そこには、アルスがかつて提示し、彼らが「得体の知れない呪文」として切り捨てた新税制の要綱が、ボロボロになりながらも記されていた。




「閣下は、俺たちを『資本』と呼んだ。当時は物のように扱われたと憤ったが……今ならわかる。あの方は、俺たちを使い捨ての部品ではなく、共に未来を作る『資産』として数えていたんだ。……謝罪だけでは足りん。俺たち全ての村が連名で、閣下の『新しい契約』に加わりたいと直訴する。情報の檻の中で、誰が敵か味方かも分からず共倒れになるのは、もう御免だ」



村長たちは震える手で、代わる代わるその羊皮紙に署名を、あるいは不器用な十字を刻んでいった。


それは、これまでの「情報の非対称性」に守られた不透明な統治を拒絶し、アルスの掲げる「透明な統治」に命運を預けるという、民衆側からの宣戦布告でもあった。




翌朝、領主館の門前には、十数名の村長たちと、その背後に控える数百人の領民たちの姿があった。




殺気立っているのではない。皆、一様に深く頭を垂れ、静寂の中で主人の登場を待っていた。




「閣下! 西の村々が、連名で直訴状を……!」  




セバスの報告を受け、アルスは執務室の窓から階下を見下ろした。



そこには、数日前、自分に泥を投げつけた者たちの、疲れ果て、しかし縋るような眼差しがあった。




「……情報の檻が、内側から壊れたな」 




アルスは静かに、しかし力強く呟いた。



彼は知っていた。一度情報の透明性がもたらす「利得」を知った民衆は、二度と暗闇の搾取には戻れない。 

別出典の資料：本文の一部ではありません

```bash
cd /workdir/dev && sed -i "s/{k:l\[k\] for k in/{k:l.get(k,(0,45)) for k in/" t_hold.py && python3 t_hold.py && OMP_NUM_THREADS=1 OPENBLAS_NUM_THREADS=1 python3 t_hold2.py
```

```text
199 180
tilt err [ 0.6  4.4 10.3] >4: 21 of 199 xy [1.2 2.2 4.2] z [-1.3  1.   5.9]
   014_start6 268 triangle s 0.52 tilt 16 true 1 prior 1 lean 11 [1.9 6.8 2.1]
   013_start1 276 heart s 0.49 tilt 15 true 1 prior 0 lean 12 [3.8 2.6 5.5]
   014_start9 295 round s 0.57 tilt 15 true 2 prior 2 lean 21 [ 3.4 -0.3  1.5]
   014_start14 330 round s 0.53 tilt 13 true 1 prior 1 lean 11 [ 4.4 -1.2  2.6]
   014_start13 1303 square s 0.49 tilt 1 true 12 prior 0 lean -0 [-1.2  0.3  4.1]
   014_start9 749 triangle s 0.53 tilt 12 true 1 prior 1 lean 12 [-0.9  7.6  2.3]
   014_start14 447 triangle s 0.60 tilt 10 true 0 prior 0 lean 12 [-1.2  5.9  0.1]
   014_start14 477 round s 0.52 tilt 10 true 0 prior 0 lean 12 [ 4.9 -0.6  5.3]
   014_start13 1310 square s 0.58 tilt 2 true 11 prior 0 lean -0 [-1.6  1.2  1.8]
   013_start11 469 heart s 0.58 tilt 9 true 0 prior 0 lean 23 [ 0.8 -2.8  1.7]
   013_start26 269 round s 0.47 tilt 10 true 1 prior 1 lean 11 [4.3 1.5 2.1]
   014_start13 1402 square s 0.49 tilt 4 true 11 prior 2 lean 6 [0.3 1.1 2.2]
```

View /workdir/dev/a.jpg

「セバス、門を開けろ。謝罪はいらない。彼らが持ってきたのは、この領地を再起動させるための『共同投資への同意書』だ」




アルスは汚れた上着を脱ぎ捨て、領主としての正装ではなく、北の村で泥にまみれたあの執務服のまま、民衆の前に歩みを進めた。




情報の非対称性を武器に支配してきたロレンツ商会やバルトロ派にとって、これは物理的な反乱よりも恐ろしい、「システムへの帰順」という名の革命だった。